Rozdział XXXVIII

2.9K 359 133
                                    

- Puszczaj mnie!

Próbowałem się wyrwać, ale mężczyzna był silniejszy. Może gdybym był wypoczęty, dałbym radę. Teraz jednak nie zdołałem uniknąć ciosu i dostałem kolbą w twarz, co dość ostro ukróciło moje marne próby poharatania twarzy tego śmiecia.

Gdy leżałem na ziemi, a świat powoli przestawał wirować, mężczyzna obrócił mnie na plecy, wykręcił mi ręce i skuł je.

Sira zaczął płakać. Spojrzałem na moje maleństwa. Przez chwilę nie mogłem skupić wzroku. Wciąż czułem to uderzenia. W końcu jednak ujrzałem ich przerażone twarzyczki. Tulili się do siebie skuleni pod drzewem. Linadel patrzył na mnie szeroko otwartymi oczami, a Sira płakał głośno i szukał wsparcia w starszym bracie.

Mężczyzna puścił mnie i zaczął zbliżać się do nich. Poczułem jak ogrania mnie panika.

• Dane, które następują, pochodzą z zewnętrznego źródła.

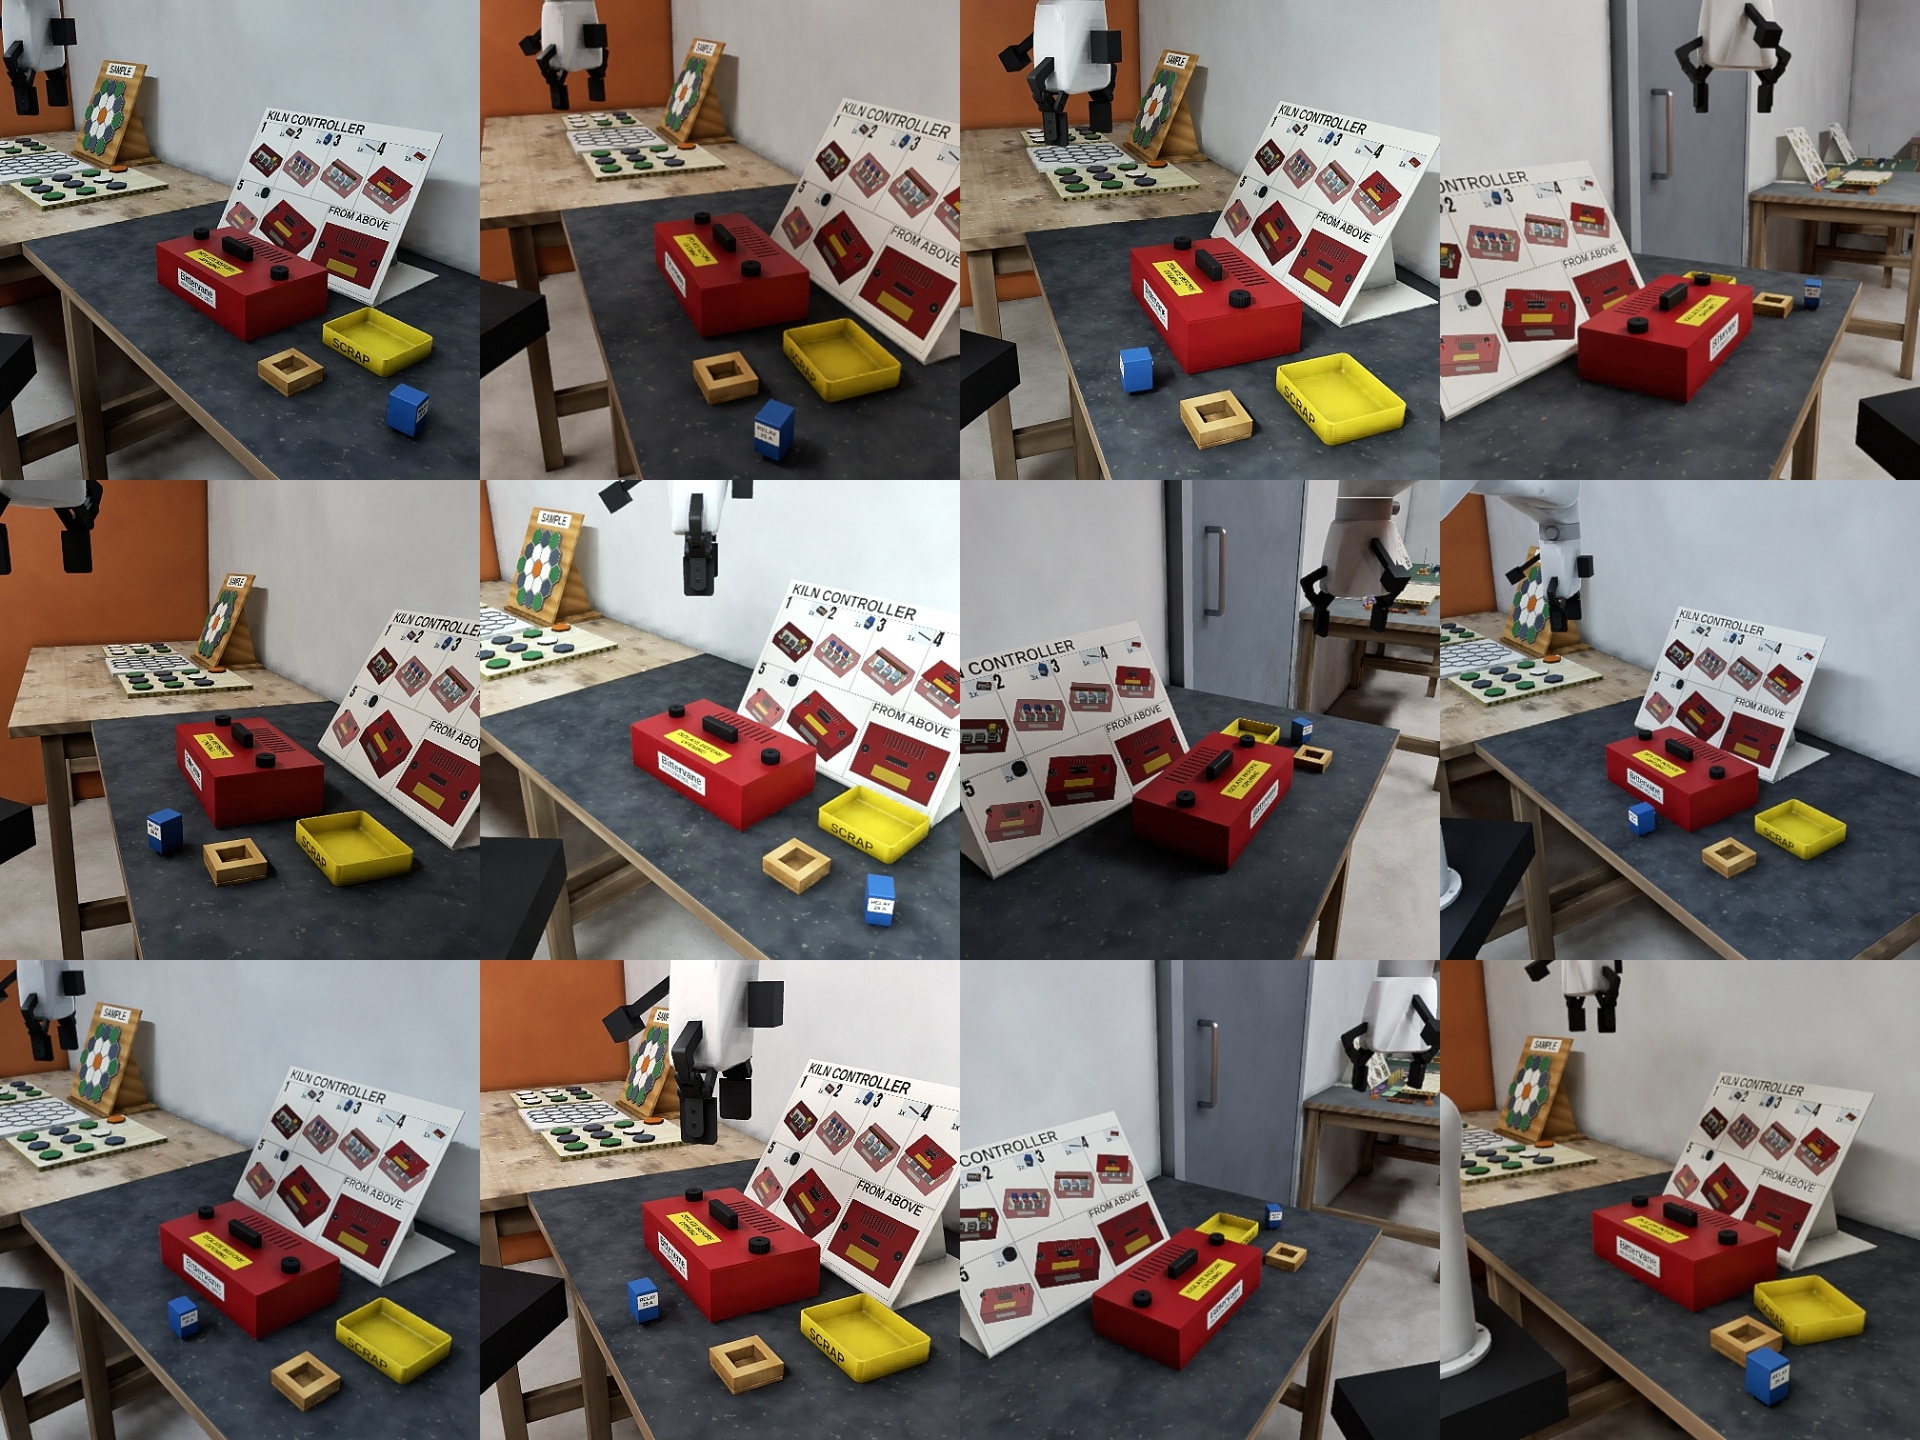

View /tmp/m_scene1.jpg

Tylko nie moje dzieci... Wszytko, tylko nie moje dzieci...

- Zostaw ich! Nie zbliżaj się do nich! Zabiję cię, jeśli ich tkniesz!

Mężczyzn zaśmiał się i złapał Sirę za ramię. Chłopiec zaczął krzyczeć z przerażenia, a na ten dźwięk całym moim ciałem wstrząsnęły dreszcze. Próbowałem wstać, ale to było ciężkie z rękoma skutymi z tyłu. Potknąłem się i upadłem.

Tymczasem mężczyzna oderwał Sirę od starszego brata, przez co Linadel także zaczął płakać. Ten sukinsyn podniósł moje dziecko, jakby było rzeczą i przyglądał mu się jak zwierzęciu na targu. Jakby oceniał, ile jest wart.

- Zabierz od niego te brudne łapy!

Zerwałem się z ziemi, ale gdy tylko się zbliżyłem, nim zdążyłem coś zrobić, mężczyzna wypuścił Sirę z rąk. Krzyknąłem, najpierw gdy zobaczyłem, jak upada na ziemię, a później drugi raz gdy mężczyzna uderzył mnie pięścią w twarz.

Boleśnie upadłem na ziemię, ale mogłem myśleć tylko o moim płaczącym dziecku. Łowca tymczasem podszedł do mnie i szturchnął butem moją głowę.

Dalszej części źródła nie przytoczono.